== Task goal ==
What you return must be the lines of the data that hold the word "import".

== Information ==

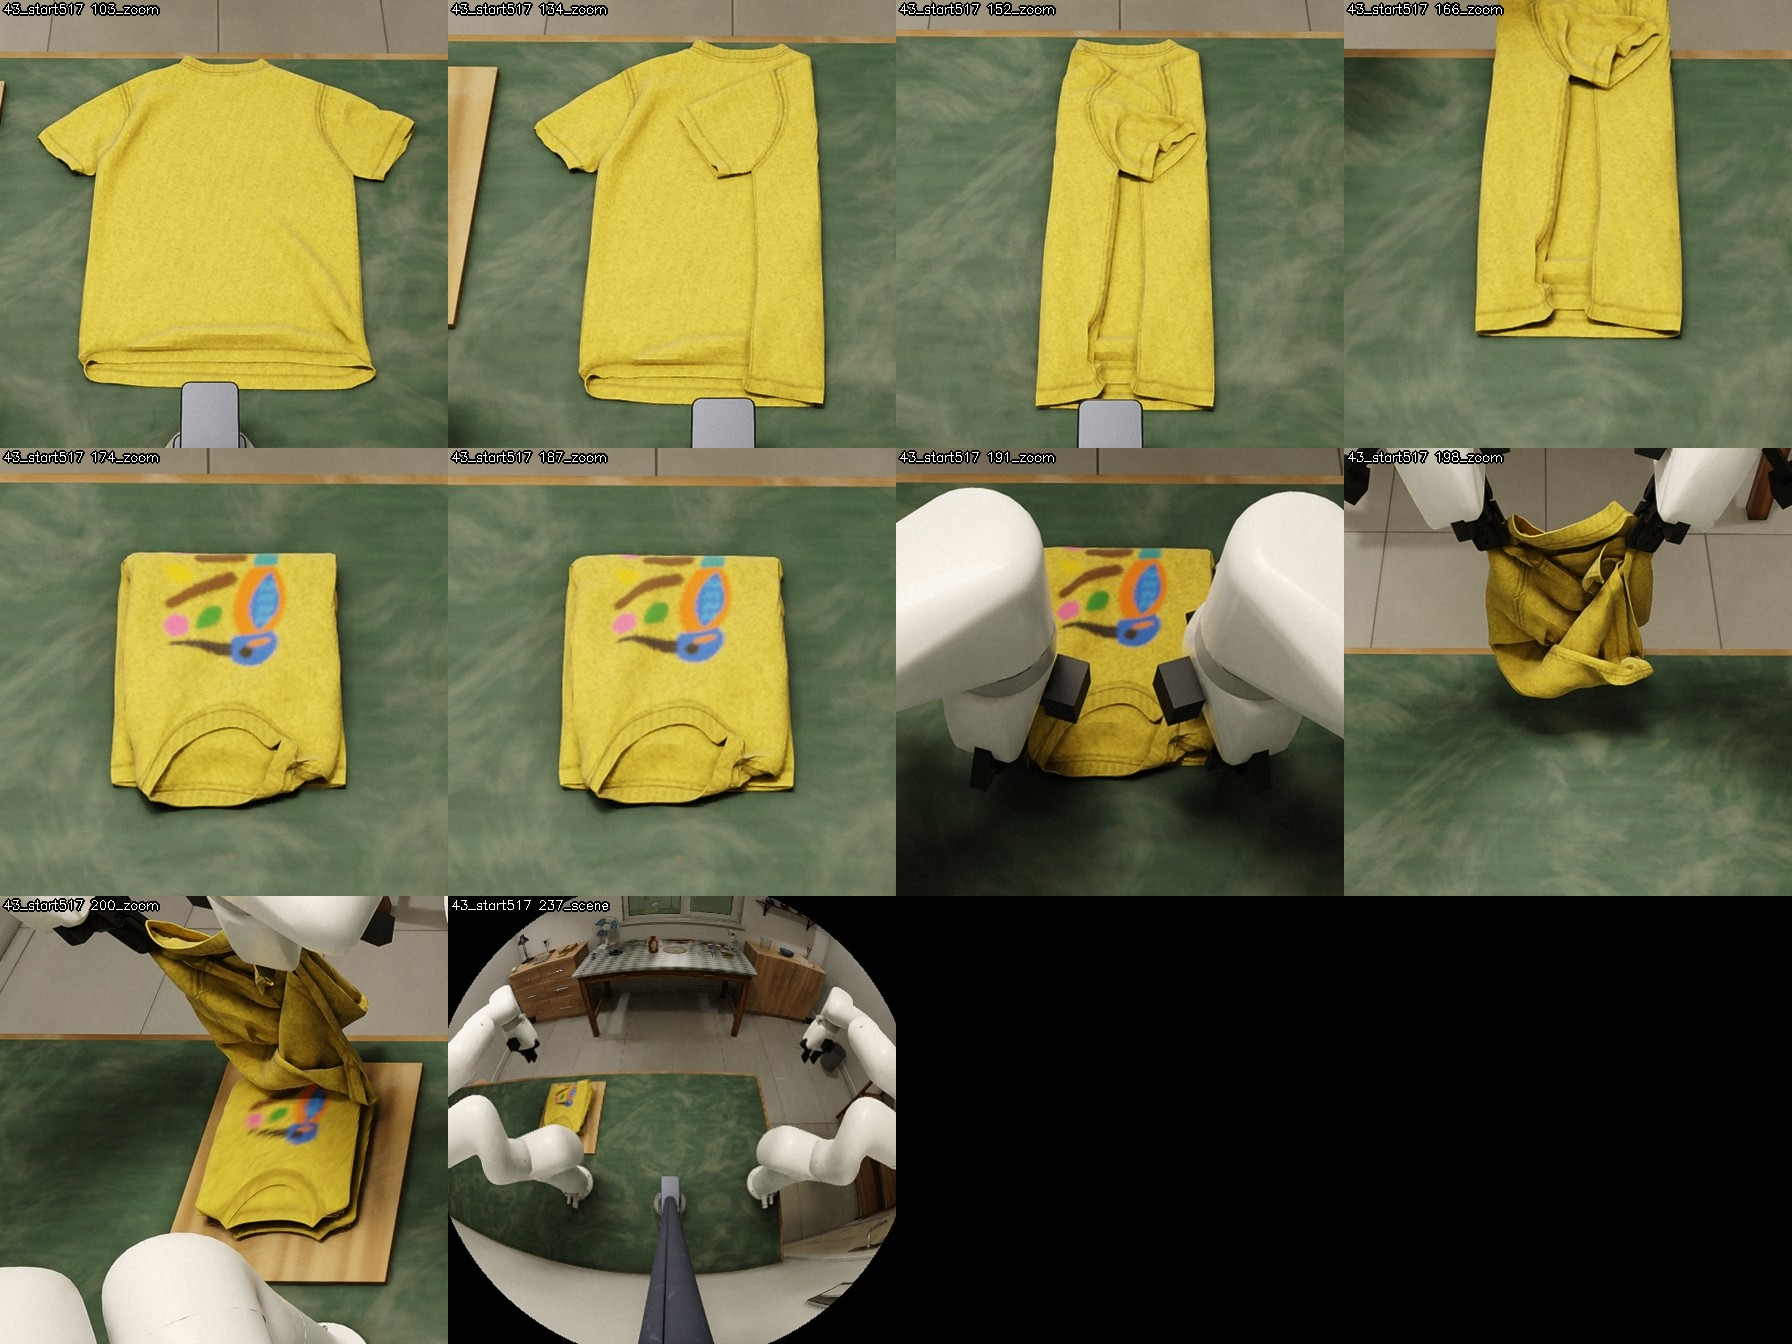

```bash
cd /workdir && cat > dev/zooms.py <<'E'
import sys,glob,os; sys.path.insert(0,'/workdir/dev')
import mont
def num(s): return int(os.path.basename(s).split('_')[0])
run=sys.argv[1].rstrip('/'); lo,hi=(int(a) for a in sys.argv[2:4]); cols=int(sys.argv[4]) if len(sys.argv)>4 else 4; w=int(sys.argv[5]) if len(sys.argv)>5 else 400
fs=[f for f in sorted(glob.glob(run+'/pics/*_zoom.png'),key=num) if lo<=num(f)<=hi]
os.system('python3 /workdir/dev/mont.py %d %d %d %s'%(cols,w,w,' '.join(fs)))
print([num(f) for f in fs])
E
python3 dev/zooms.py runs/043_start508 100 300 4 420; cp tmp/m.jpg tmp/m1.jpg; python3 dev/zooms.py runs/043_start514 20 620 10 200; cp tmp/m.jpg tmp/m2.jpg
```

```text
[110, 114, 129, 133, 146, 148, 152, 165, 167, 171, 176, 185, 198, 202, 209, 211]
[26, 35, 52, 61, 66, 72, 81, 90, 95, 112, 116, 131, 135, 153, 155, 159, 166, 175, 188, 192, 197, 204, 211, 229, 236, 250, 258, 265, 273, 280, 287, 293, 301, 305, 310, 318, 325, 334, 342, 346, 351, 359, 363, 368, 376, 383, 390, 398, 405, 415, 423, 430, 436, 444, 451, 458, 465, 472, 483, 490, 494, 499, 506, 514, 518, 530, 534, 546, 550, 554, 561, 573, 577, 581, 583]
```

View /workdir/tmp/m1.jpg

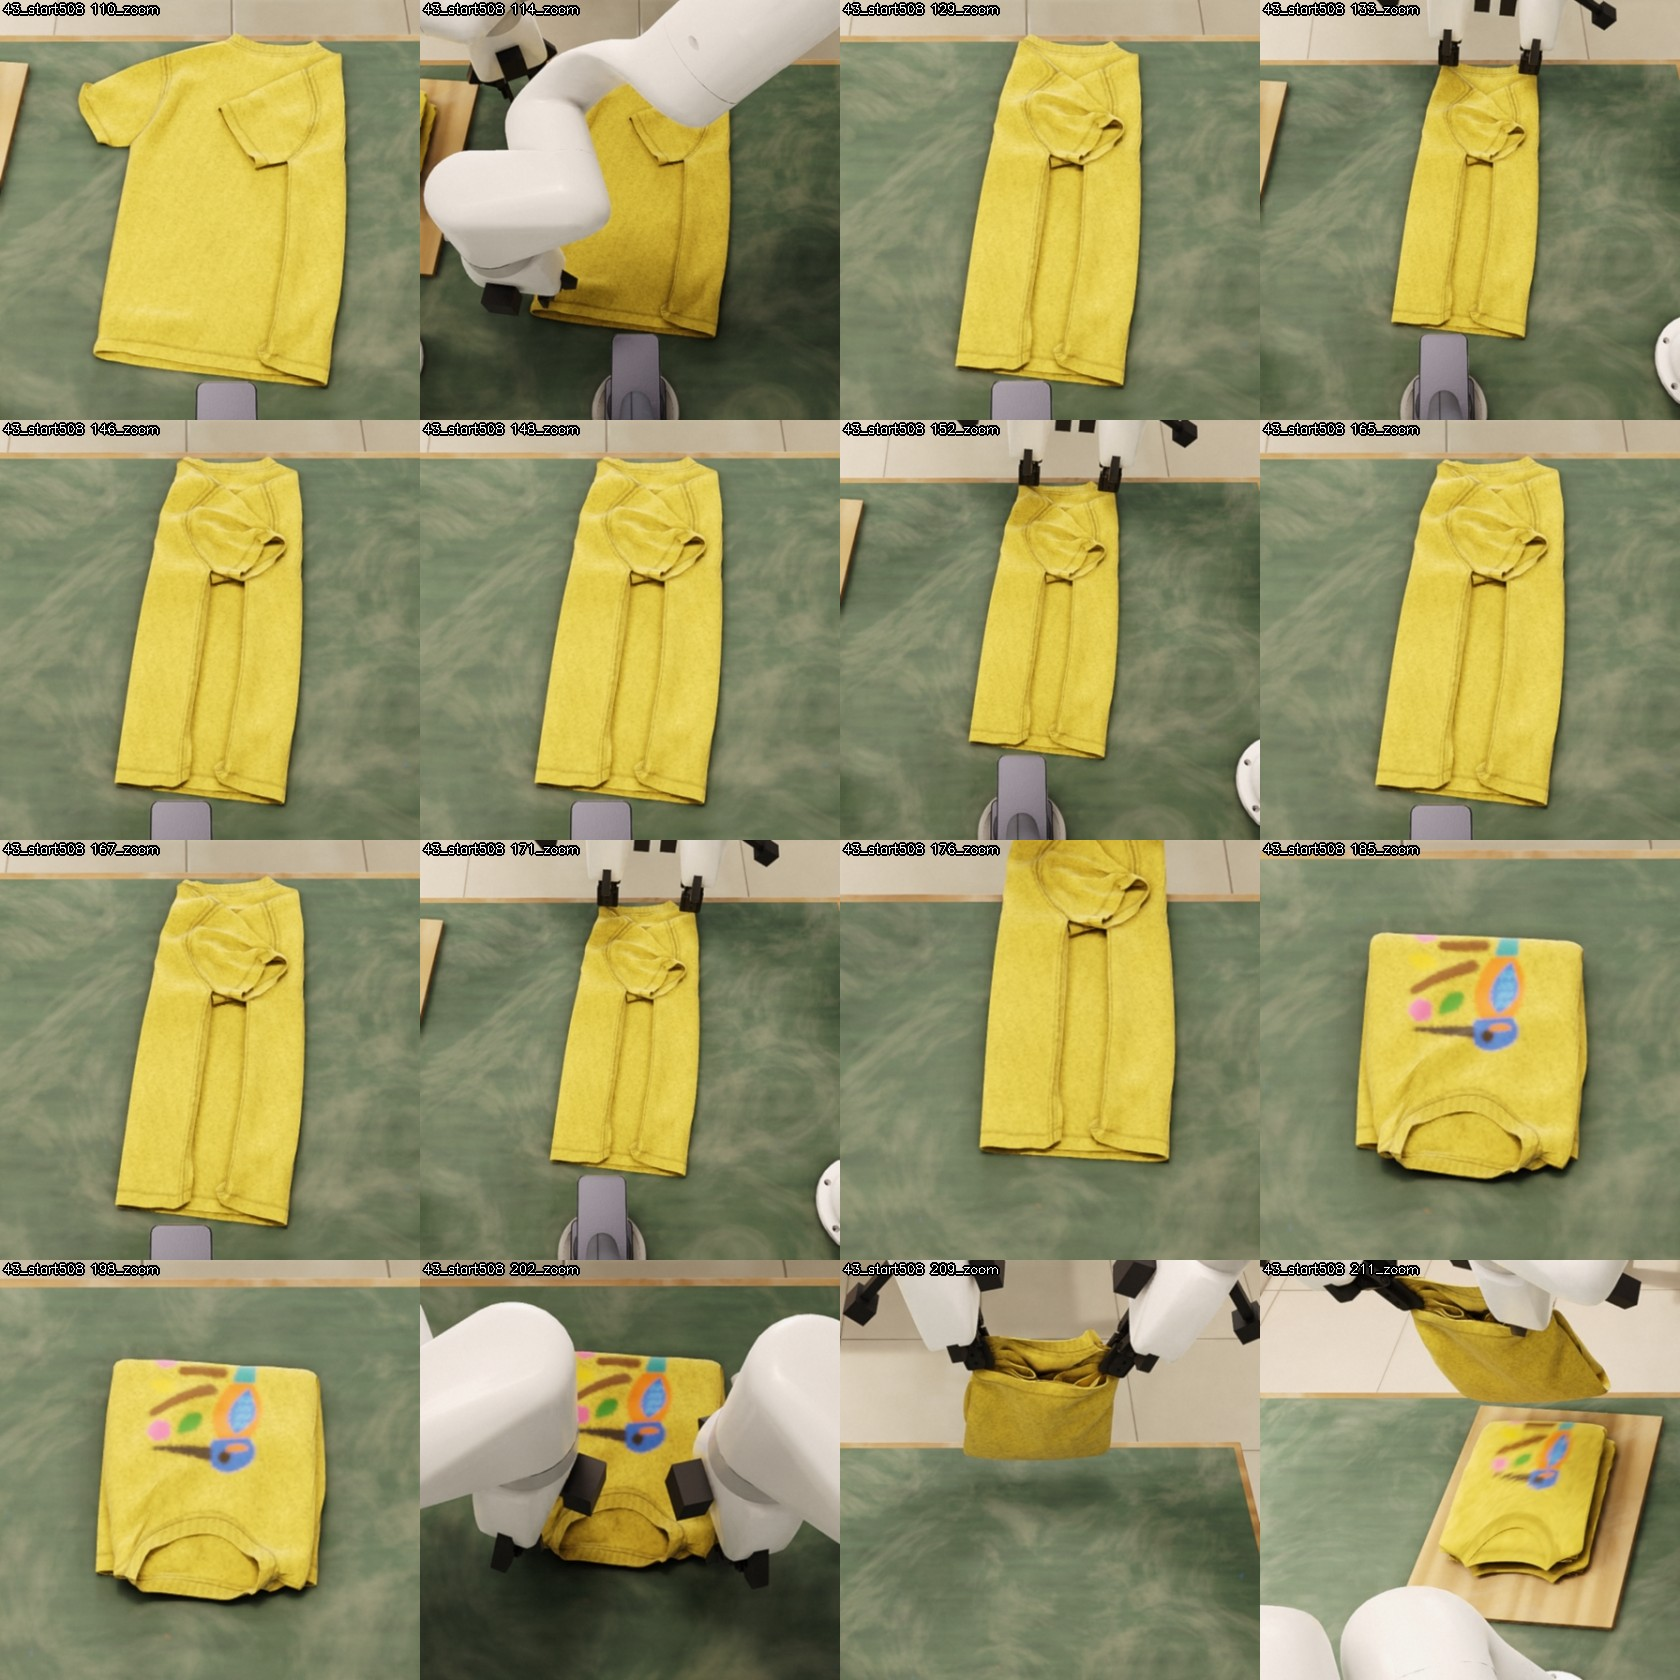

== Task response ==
import sys,glob,os; sys.path.insert(0,'/workdir/dev')
import mont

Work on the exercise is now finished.